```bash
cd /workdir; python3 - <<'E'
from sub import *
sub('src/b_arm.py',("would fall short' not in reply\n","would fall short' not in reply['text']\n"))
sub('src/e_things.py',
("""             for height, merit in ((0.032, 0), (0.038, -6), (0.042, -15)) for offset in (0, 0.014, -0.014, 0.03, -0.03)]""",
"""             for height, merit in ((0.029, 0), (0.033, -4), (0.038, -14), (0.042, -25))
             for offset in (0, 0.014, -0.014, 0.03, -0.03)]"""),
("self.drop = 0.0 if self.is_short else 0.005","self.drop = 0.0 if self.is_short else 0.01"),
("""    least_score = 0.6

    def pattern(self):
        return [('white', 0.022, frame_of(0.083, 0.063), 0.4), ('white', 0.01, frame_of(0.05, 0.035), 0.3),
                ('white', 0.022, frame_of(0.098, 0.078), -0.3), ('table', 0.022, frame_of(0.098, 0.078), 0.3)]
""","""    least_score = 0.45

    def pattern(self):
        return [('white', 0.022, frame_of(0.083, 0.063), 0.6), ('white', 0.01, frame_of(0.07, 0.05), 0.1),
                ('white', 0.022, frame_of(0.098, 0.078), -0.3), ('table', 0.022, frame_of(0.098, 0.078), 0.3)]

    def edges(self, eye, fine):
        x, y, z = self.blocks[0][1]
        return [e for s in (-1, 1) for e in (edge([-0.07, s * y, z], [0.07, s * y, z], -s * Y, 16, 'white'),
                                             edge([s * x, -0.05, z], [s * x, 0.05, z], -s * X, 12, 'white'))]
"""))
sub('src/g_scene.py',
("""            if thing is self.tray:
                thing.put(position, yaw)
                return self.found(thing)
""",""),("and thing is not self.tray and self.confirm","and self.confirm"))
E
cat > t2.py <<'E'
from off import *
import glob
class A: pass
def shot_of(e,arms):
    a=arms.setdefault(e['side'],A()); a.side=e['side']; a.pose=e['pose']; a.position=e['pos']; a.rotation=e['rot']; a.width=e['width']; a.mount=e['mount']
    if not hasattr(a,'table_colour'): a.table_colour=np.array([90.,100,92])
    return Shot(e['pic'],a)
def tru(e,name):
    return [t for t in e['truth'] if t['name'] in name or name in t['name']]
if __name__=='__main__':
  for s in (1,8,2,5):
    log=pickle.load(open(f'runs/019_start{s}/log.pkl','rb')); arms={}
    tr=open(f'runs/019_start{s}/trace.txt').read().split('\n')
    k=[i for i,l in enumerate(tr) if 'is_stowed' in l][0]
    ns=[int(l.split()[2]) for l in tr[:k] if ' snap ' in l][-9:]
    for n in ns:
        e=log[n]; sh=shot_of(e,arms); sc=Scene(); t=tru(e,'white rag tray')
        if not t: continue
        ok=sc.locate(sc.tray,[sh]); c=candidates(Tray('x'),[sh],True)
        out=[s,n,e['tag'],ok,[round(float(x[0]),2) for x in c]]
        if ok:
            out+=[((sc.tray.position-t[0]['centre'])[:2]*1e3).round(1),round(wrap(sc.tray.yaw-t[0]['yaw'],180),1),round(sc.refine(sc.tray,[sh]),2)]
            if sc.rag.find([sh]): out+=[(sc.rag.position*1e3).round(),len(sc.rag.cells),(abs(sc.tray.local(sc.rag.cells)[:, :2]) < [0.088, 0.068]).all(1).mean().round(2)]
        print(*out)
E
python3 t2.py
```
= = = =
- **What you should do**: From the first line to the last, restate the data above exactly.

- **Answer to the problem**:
```bash
cd /workdir; python3 - <<'E'
from sub import *
sub('src/b_arm.py',("would fall short' not in reply\n","would fall short' not in reply['text']\n"))
sub('src/e_things.py',
("""             for height, merit in ((0.032, 0), (0.038, -6), (0.042, -15)) for offset in (0, 0.014, -0.014, 0.03, -0.03)]""",
"""             for height, merit in ((0.029, 0), (0.033, -4), (0.038, -14), (0.042, -25))
             for offset in (0, 0.014, -0.014, 0.03, -0.03)]"""),
("self.drop = 0.0 if self.is_short else 0.005","self.drop = 0.0 if self.is_short else 0.01"),
("""    least_score = 0.6

    def pattern(self):
        return [('white', 0.022, frame_of(0.083, 0.063), 0.4), ('white', 0.01, frame_of(0.05, 0.035), 0.3),
                ('white', 0.022, frame_of(0.098, 0.078), -0.3), ('table', 0.022, frame_of(0.098, 0.078), 0.3)]
""","""    least_score = 0.45

    def pattern(self):
        return [('white', 0.022, frame_of(0.083, 0.063), 0.6), ('white', 0.01, frame_of(0.07, 0.05), 0.1),
                ('white', 0.022, frame_of(0.098, 0.078), -0.3), ('table', 0.022, frame_of(0.098, 0.078), 0.3)]

    def edges(self, eye, fine):
        x, y, z = self.blocks[0][1]
        return [e for s in (-1, 1) for e in (edge([-0.07, s * y, z], [0.07, s * y, z], -s * Y, 16, 'white'),
                                             edge([s * x, -0.05, z], [s * x, 0.05, z], -s * X, 12, 'white'))]
"""))
sub('src/g_scene.py',
("""            if thing is self.tray:
                thing.put(position, yaw)
                return self.found(thing)
""",""),("and thing is not self.tray and self.confirm","and self.confirm"))
E
cat > t2.py <<'E'
from off import *
import glob
class A: pass
def shot_of(e,arms):
    a=arms.setdefault(e['side'],A()); a.side=e['side']; a.pose=e['pose']; a.position=e['pos']; a.rotation=e['rot']; a.width=e['width']; a.mount=e['mount']
    if not hasattr(a,'table_colour'): a.table_colour=np.array([90.,100,92])
    return Shot(e['pic'],a)
def tru(e,name):
    return [t for t in e['truth'] if t['name'] in name or name in t['name']]
if __name__=='__main__':
  for s in (1,8,2,5):
    log=pickle.load(open(f'runs/019_start{s}/log.pkl','rb')); arms={}
    tr=open(f'runs/019_start{s}/trace.txt').read().split('\n')
    k=[i for i,l in enumerate(tr) if 'is_stowed' in l][0]
    ns=[int(l.split()[2]) for l in tr[:k] if ' snap ' in l][-9:]
    for n in ns:
        e=log[n]; sh=shot_of(e,arms); sc=Scene(); t=tru(e,'white rag tray')
        if not t: continue
        ok=sc.locate(sc.tray,[sh]); c=candidates(Tray('x'),[sh],True)
        out=[s,n,e['tag'],ok,[round(float(x[0]),2) for x in c]]
        if ok:
            out+=[((sc.tray.position-t[0]['centre'])[:2]*1e3).round(1),round(wrap(sc.tray.yaw-t[0]['yaw'],180),1),round(sc.refine(sc.tray,[sh]),2)]
            if sc.rag.find([sh]): out+=[(sc.rag.position*1e3).round(),len(sc.rag.cells),(abs(sc.tray.local(sc.rag.cells)[:, :2]) < [0.088, 0.068]).all(1).mean().round(2)]
        print(*out)
E
python3 t2.py
```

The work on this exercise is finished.